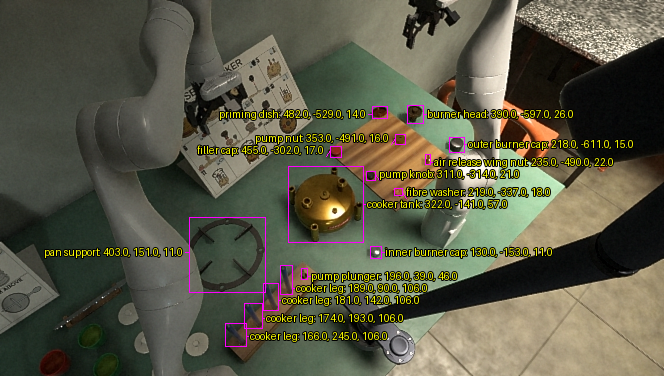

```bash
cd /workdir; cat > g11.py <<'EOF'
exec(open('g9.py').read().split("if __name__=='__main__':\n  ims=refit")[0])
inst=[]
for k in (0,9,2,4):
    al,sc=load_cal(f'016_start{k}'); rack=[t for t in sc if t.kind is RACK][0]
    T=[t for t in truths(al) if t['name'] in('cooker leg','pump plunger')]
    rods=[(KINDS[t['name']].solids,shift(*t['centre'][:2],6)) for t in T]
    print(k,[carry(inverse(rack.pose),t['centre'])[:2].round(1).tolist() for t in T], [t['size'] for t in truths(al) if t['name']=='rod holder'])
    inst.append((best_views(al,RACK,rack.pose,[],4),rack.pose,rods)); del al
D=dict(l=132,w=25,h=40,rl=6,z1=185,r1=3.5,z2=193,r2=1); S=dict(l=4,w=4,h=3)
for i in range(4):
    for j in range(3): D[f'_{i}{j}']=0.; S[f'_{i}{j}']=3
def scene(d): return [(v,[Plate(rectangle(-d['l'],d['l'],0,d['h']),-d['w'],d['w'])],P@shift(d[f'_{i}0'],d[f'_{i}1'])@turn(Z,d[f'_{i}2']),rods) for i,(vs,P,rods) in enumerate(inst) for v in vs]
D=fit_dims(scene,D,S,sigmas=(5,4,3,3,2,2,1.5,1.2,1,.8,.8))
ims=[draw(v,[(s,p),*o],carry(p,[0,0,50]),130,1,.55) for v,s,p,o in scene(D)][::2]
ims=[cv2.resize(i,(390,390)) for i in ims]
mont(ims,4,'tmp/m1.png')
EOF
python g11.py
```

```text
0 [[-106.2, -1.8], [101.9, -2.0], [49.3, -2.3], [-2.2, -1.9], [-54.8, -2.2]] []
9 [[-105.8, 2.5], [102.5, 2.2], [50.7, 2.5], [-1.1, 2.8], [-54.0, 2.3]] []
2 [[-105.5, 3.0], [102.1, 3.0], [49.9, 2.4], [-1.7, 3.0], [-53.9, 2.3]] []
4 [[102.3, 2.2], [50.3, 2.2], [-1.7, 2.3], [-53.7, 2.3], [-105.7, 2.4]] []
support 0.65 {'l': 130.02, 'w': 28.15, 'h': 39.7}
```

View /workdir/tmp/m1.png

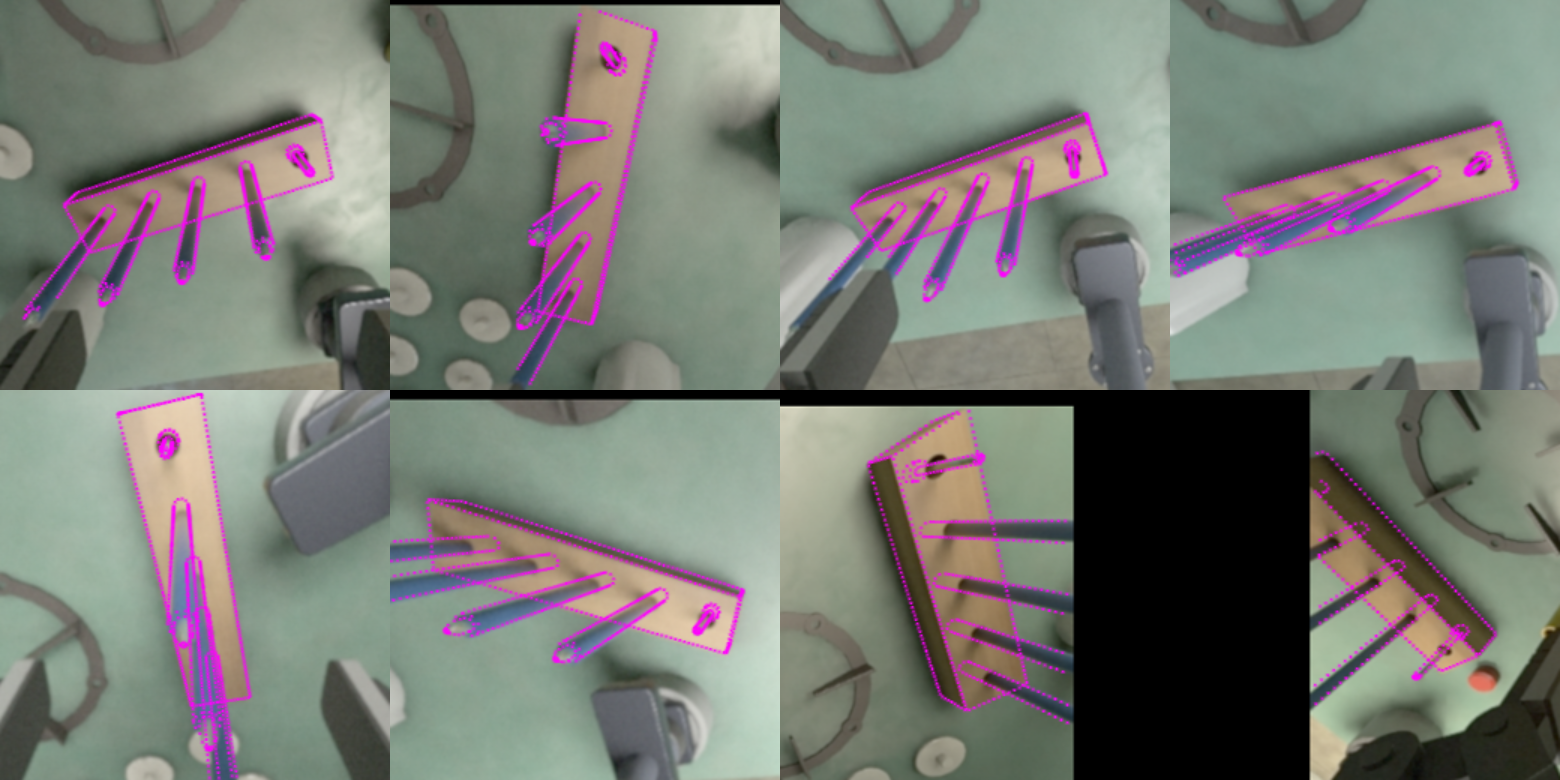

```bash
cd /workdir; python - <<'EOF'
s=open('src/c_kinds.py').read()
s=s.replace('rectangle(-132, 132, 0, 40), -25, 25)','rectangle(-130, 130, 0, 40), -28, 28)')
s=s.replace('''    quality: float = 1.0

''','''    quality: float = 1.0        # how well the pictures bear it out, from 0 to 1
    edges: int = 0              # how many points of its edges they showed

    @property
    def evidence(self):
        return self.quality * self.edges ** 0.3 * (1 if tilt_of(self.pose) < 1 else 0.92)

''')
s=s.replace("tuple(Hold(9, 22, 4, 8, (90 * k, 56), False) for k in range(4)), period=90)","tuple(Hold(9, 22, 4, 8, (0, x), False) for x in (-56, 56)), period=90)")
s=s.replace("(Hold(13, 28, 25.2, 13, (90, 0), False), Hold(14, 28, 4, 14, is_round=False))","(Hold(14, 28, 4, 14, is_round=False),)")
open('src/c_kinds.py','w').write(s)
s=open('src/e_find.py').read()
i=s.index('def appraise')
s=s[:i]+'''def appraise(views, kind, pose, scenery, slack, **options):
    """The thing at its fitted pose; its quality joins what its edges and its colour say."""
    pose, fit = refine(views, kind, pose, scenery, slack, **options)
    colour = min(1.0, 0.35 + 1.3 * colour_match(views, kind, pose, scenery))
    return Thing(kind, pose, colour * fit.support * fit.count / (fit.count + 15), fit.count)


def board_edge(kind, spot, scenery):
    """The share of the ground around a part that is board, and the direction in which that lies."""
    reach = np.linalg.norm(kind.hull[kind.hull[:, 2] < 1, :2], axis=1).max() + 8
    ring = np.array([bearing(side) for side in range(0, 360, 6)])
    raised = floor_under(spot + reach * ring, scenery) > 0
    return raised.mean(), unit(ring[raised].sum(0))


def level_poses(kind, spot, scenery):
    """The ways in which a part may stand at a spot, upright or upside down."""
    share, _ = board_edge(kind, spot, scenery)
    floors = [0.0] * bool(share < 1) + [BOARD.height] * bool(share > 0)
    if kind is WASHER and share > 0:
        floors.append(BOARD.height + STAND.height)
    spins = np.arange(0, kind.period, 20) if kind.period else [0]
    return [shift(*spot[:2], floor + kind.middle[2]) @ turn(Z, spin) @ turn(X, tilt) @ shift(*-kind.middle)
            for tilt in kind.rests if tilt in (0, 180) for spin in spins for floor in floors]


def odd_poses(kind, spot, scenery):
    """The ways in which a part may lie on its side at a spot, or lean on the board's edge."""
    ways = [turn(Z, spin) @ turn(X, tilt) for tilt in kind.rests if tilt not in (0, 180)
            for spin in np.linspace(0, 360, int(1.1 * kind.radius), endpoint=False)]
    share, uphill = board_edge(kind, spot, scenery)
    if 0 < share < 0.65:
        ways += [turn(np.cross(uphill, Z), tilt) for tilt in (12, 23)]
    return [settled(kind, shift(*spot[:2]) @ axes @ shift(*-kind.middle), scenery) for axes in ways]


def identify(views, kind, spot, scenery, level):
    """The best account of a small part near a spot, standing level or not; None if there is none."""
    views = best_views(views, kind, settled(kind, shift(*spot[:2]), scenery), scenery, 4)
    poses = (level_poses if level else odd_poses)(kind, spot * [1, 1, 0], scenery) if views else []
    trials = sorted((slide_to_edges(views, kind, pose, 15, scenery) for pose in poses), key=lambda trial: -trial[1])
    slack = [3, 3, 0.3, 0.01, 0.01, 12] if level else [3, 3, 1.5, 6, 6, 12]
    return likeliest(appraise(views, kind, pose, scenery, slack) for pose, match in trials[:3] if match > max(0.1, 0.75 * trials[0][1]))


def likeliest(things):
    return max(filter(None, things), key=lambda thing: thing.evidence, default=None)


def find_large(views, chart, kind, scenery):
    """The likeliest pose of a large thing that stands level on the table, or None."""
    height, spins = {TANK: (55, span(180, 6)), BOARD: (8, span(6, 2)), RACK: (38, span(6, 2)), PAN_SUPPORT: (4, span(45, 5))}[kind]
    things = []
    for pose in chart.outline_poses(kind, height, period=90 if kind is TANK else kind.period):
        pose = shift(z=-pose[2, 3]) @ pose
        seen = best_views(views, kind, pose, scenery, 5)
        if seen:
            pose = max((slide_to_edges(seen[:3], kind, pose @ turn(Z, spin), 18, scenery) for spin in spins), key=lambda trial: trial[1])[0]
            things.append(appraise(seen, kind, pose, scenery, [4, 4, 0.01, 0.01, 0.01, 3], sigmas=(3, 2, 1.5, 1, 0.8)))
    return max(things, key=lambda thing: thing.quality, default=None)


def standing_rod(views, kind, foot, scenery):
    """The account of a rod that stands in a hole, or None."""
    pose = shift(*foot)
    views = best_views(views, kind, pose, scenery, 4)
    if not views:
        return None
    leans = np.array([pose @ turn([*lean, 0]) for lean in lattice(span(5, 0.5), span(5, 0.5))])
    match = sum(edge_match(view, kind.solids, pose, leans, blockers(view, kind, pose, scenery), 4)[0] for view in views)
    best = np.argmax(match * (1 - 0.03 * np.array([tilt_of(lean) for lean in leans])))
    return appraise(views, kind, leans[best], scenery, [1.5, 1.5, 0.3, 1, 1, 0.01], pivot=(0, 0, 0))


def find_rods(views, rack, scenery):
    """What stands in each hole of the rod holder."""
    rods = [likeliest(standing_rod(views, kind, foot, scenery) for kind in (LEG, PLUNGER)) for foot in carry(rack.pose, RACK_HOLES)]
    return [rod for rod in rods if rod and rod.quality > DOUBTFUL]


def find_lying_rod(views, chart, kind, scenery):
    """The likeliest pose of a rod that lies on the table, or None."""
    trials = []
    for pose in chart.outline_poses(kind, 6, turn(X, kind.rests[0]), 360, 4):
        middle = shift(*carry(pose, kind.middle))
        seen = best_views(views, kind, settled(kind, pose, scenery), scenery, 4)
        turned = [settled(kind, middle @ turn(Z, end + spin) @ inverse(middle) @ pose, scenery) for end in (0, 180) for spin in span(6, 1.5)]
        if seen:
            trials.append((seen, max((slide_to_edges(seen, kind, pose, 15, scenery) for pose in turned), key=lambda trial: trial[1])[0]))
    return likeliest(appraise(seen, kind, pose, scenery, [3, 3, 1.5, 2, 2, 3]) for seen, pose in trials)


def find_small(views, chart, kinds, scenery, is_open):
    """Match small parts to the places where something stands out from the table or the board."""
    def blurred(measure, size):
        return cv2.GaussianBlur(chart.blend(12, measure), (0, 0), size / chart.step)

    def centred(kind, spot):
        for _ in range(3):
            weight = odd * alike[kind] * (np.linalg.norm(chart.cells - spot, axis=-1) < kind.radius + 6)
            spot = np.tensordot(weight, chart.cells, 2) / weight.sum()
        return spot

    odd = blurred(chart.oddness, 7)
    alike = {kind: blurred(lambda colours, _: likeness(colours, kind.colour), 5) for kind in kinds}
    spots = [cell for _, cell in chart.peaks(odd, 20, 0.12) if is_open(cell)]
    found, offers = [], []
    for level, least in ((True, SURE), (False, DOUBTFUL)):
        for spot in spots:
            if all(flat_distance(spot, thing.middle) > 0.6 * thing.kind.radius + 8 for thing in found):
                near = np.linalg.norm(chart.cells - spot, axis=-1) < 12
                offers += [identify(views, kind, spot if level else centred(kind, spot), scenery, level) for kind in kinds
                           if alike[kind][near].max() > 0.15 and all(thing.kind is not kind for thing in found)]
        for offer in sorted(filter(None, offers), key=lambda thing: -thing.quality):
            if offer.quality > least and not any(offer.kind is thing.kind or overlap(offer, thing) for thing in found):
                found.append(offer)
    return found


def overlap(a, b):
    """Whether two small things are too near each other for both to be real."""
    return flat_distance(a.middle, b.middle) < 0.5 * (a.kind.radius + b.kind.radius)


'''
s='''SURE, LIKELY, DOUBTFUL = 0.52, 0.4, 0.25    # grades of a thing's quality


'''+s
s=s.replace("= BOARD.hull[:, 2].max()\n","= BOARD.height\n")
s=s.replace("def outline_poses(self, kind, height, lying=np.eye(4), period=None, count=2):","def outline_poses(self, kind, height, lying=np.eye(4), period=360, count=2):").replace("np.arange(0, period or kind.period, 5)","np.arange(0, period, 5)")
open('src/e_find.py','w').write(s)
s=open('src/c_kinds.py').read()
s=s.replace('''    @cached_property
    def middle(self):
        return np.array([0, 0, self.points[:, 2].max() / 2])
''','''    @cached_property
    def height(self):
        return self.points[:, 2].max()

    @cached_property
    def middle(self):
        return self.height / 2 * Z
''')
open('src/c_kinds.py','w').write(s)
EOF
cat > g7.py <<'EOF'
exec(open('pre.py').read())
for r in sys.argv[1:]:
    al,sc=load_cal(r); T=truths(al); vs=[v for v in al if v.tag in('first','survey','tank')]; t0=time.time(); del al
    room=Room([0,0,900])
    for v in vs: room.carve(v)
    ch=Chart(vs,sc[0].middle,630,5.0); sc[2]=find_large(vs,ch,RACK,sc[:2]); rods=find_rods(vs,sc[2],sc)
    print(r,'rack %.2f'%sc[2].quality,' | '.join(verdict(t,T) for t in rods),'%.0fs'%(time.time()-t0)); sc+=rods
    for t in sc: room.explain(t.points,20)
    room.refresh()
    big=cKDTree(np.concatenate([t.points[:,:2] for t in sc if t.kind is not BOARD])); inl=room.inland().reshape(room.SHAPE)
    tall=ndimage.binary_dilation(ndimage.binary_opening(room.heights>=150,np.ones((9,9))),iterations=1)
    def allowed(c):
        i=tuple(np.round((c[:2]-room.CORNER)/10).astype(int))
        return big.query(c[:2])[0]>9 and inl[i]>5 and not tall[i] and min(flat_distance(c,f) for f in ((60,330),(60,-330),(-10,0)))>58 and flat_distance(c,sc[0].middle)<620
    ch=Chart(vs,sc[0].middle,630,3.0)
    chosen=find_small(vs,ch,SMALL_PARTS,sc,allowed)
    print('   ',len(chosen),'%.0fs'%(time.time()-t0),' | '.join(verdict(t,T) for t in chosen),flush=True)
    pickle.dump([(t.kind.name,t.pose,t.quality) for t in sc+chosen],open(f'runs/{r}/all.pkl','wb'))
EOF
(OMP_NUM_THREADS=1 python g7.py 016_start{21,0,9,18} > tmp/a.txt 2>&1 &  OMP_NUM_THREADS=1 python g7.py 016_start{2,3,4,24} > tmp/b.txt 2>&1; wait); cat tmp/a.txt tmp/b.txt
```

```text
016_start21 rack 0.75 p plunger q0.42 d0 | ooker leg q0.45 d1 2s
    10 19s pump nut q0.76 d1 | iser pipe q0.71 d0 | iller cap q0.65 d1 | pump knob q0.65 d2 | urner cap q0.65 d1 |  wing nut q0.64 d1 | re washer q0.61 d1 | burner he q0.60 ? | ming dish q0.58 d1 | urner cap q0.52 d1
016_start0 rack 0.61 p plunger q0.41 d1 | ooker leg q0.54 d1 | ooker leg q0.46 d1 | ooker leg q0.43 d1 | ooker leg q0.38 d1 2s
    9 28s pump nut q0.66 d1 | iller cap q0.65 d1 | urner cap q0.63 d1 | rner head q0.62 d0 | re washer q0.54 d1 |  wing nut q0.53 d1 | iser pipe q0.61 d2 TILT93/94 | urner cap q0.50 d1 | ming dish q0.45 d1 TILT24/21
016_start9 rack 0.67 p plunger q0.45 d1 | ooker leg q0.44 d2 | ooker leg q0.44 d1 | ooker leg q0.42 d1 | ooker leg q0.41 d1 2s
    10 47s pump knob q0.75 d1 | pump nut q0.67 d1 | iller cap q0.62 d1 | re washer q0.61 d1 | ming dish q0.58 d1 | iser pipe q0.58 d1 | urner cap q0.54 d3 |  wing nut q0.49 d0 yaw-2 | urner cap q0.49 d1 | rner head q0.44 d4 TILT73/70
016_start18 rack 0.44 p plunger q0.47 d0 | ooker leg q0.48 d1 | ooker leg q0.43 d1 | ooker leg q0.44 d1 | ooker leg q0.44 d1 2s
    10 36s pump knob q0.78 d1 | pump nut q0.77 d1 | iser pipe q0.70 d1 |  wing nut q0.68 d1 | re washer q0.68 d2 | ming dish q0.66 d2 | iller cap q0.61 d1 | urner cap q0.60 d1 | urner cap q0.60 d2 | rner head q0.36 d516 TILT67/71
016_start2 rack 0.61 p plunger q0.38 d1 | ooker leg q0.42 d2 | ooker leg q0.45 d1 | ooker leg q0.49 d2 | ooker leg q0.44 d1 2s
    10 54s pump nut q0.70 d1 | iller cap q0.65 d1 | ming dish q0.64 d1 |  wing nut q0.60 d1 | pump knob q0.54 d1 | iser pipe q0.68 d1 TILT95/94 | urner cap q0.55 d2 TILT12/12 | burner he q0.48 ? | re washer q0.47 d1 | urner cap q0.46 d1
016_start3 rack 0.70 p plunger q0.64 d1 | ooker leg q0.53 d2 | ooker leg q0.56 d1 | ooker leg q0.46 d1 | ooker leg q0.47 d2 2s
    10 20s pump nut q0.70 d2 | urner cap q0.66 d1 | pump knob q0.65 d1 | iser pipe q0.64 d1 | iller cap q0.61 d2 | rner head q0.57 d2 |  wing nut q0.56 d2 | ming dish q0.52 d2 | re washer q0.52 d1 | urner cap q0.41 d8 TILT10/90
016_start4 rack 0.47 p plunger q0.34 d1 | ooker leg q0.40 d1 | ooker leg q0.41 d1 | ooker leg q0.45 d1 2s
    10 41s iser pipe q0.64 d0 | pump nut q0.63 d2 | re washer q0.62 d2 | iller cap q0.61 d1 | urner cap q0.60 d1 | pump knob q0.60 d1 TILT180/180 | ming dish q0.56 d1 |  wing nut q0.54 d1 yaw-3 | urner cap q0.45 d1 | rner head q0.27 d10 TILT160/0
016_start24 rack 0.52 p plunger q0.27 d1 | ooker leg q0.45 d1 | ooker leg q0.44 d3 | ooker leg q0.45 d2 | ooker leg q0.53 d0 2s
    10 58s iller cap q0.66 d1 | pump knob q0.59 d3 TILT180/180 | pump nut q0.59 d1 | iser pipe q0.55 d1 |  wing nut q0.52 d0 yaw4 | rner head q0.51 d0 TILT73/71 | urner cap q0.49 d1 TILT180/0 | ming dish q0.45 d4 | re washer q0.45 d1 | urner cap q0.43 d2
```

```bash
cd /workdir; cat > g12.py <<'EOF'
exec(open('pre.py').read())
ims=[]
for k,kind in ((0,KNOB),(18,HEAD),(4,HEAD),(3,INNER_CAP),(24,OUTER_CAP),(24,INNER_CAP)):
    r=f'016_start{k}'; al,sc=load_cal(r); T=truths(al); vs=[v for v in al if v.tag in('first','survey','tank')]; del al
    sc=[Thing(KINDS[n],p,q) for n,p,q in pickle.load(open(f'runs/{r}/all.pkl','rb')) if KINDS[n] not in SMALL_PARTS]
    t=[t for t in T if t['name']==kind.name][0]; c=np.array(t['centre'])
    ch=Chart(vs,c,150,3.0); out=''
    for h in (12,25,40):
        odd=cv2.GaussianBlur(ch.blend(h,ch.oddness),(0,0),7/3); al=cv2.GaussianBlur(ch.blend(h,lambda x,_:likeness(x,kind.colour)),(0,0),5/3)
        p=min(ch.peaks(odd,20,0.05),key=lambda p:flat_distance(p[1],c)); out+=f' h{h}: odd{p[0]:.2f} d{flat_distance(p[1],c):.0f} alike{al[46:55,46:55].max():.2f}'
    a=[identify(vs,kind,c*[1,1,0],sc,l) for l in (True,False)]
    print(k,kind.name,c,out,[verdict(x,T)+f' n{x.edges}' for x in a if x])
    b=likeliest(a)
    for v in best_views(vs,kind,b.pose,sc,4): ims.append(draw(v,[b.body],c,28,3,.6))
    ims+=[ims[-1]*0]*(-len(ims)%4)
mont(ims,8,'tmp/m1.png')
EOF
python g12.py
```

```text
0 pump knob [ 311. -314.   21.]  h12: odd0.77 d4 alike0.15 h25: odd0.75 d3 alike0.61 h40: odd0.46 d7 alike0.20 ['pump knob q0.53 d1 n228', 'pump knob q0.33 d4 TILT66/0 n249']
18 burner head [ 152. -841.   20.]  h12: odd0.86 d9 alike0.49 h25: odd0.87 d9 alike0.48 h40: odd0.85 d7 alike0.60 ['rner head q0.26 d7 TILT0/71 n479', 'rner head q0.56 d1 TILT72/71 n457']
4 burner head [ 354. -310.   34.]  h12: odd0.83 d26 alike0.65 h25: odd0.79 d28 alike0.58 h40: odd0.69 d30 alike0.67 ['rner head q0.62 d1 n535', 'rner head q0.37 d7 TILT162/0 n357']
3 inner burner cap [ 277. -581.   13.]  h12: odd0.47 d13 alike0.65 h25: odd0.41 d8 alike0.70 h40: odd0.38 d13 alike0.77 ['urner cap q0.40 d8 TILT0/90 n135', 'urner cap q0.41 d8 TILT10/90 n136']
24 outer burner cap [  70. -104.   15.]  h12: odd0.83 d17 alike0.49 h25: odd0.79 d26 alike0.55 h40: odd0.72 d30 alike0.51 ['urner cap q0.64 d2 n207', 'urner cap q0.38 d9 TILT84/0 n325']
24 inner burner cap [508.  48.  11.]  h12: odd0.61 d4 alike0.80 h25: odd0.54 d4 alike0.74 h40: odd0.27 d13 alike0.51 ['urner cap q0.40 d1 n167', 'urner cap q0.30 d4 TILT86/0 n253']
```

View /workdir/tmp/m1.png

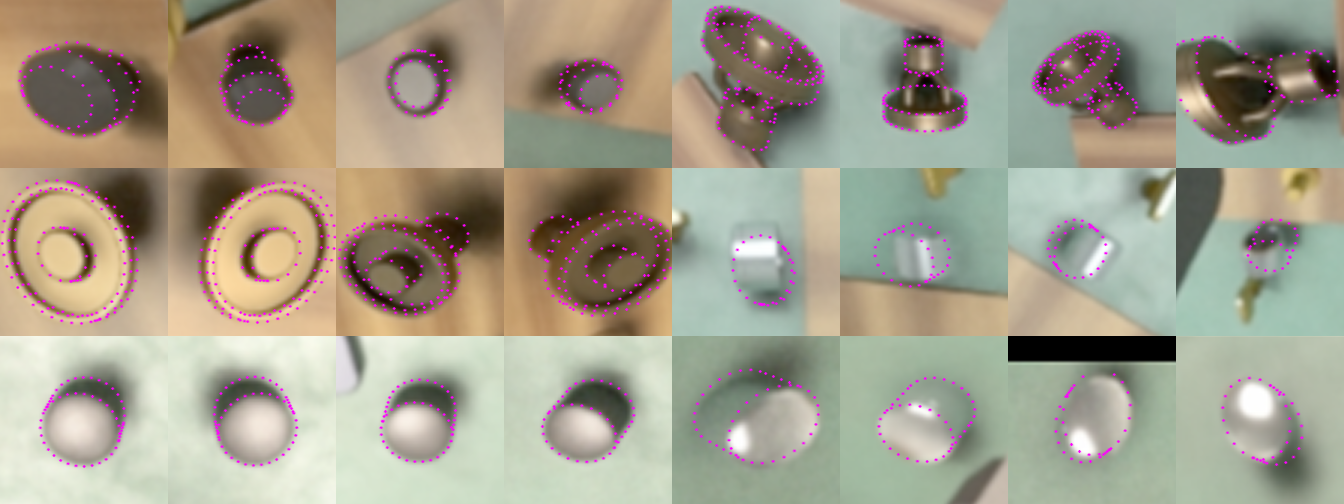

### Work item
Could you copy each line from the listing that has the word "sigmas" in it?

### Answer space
D=fit_dims(scene,D,S,sigmas=(5,4,3,3,2,2,1.5,1.2,1,.8,.8))
            things.append(appraise(seen, kind, pose, scenery, [4, 4, 0.01, 0.01, 0.01, 3], sigmas=(3, 2, 1.5, 1, 0.8)))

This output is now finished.